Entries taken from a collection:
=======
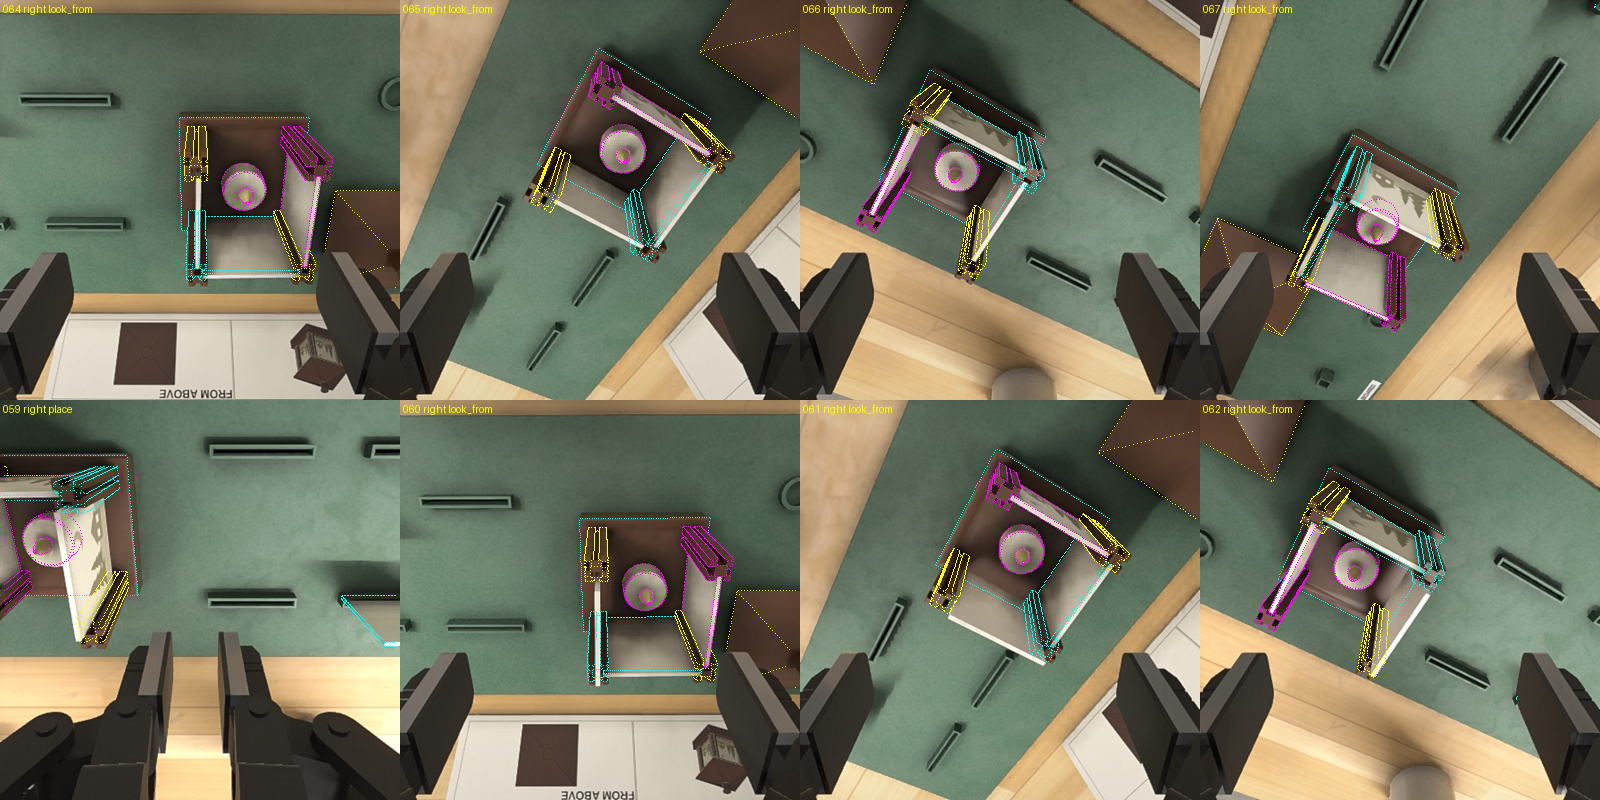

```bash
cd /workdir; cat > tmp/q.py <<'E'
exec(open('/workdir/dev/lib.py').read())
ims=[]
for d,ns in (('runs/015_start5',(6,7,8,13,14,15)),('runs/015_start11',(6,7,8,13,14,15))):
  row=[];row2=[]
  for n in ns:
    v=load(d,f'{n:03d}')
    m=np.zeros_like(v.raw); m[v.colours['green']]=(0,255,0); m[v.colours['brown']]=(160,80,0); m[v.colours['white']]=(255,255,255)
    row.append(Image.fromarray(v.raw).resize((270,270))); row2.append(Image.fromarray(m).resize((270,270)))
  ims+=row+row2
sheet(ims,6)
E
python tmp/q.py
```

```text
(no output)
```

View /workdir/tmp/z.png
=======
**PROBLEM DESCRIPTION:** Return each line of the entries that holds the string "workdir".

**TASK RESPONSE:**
cd /workdir; cat > tmp/q.py <<'E'
exec(open('/workdir/dev/lib.py').read())
View /workdir/tmp/z.png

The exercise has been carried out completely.